Visiting the spacecraft of the “heptapods” the scientists discover that the aliens have an advanced circular language which is communicated via ink flares and in which whole thoughts appear in ink circles within seconds, regardless of the complexity of the sentence. Louise also beings to dream of her daughter and the father.
When Louise unravels that the aliens want to “offer weapon” to them, similar translations of “use weapon” are uncovered at other spacecraft sites. Certain countries like China respond by closing off global communications, while other prepare for an attack. Louise further argues that weapon might mean tool in this case. Some US soldiers plan to bomb the spacecraft and succeed.
After an explosion goes off which almost kills Ian and Louise, Ian determines that the circular symbols relate to time, and that the twelve alien sites are each sharing part of the technology.
China prepares for war, and Louise finds her way back to the aliens. They explain that she has been seeing the future and that their tool AKA language allows humanity to change their understanding of time. They offer this gift in exchange for help 3000 years into the future. Louise returns to camp but has a vision of the future wherein the UN has implemented the language and the Chinese general who ordered the attack on the heptapods is thanking her for turning him around.
She was able to do this by calling him on his personal mobile in the present, while he shows her his number in the future – she convinces him of the truth in the present by repeating the same whispers of his wife’s dying words to her in the future. This is when we learn that Ian is the father of Hannah and the husband of Louise. It just hasn’t happened yet. Ian admits his love for Louise, while Louise knows the reason they eventually split up is because Louise knows Hannah will die.
Despite this future knowledge, when Ian talks about babies with his wife, she agrees to it.
Pros: The plot twists are original, the story is realistic, and the tone is gripping. The idea of language is carried throughout the film, and somehow we are taken right along with it, to a very satisfying conclusion. Amy Adams is a showstopper in this film.

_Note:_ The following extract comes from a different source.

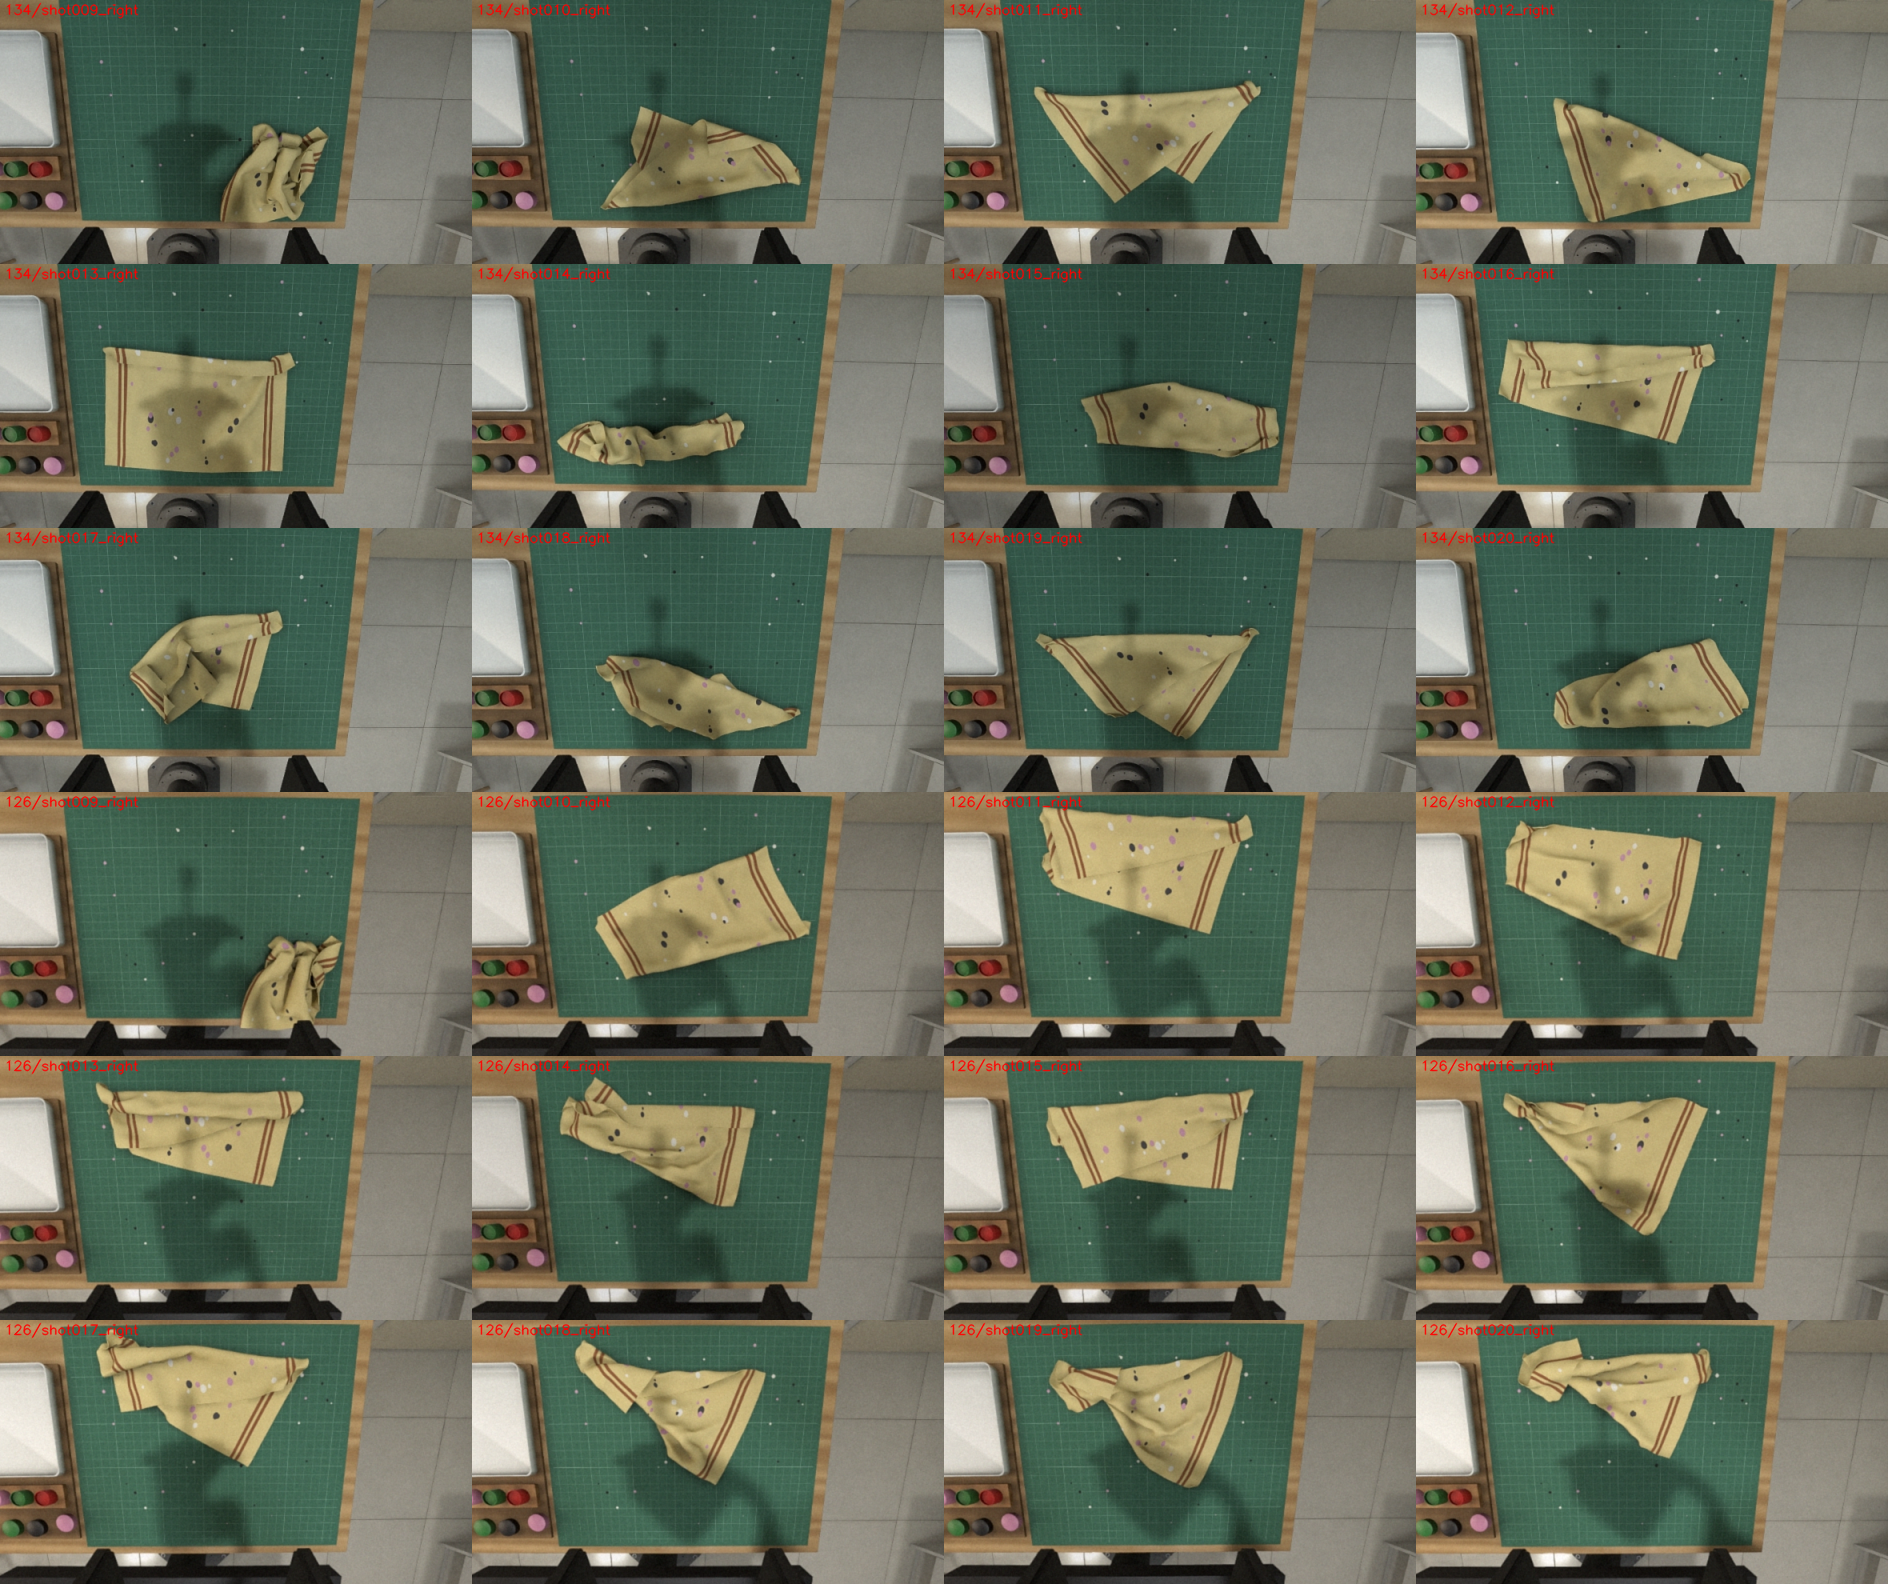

Cons: At times the moodiness and melancholy are a bit much to take in. You need to be completely relaxed and willing to sit still for the full runtime in order to enjoy the payoff. The details are key in this story and Villeneuve is relying heavily on them. It’s a thinking persons’s scifi.
Runtime: 1 hour 56 minutes
Points of Interest: The ink circles were created by Montreal artist Martine Bertrand. Yay Canadian content! It is also the artist’s son who created Hannah’s drawings. The movie is based on a short story titled Story of Your Life by Ted Chiang.
It might seem obvious at this point what Arrival is about. Aliens. Well no, actually. It’s about time and the relationships between people define our sense of time. Language is merely an activator towards that resulting outcome, and once we can appreciate another language, we open ourselves up to visiting and revisiting themes of our lives, and in some cases, becoming available for new ones.
I cannot say enough good things about this film. I have to admit when I first sat down to watch it, I was a little bit tired and disappointed at how slowly paced it was, but then on a second viewing, starting over, which I find a tad ironic now, I was able to settle into Villeneuve’s dirty sci-fi and appreciate the thoughtfulness. And I kept thinking about it all week, which is what a good movie should have you do. The arrival of this realization was worth the wait.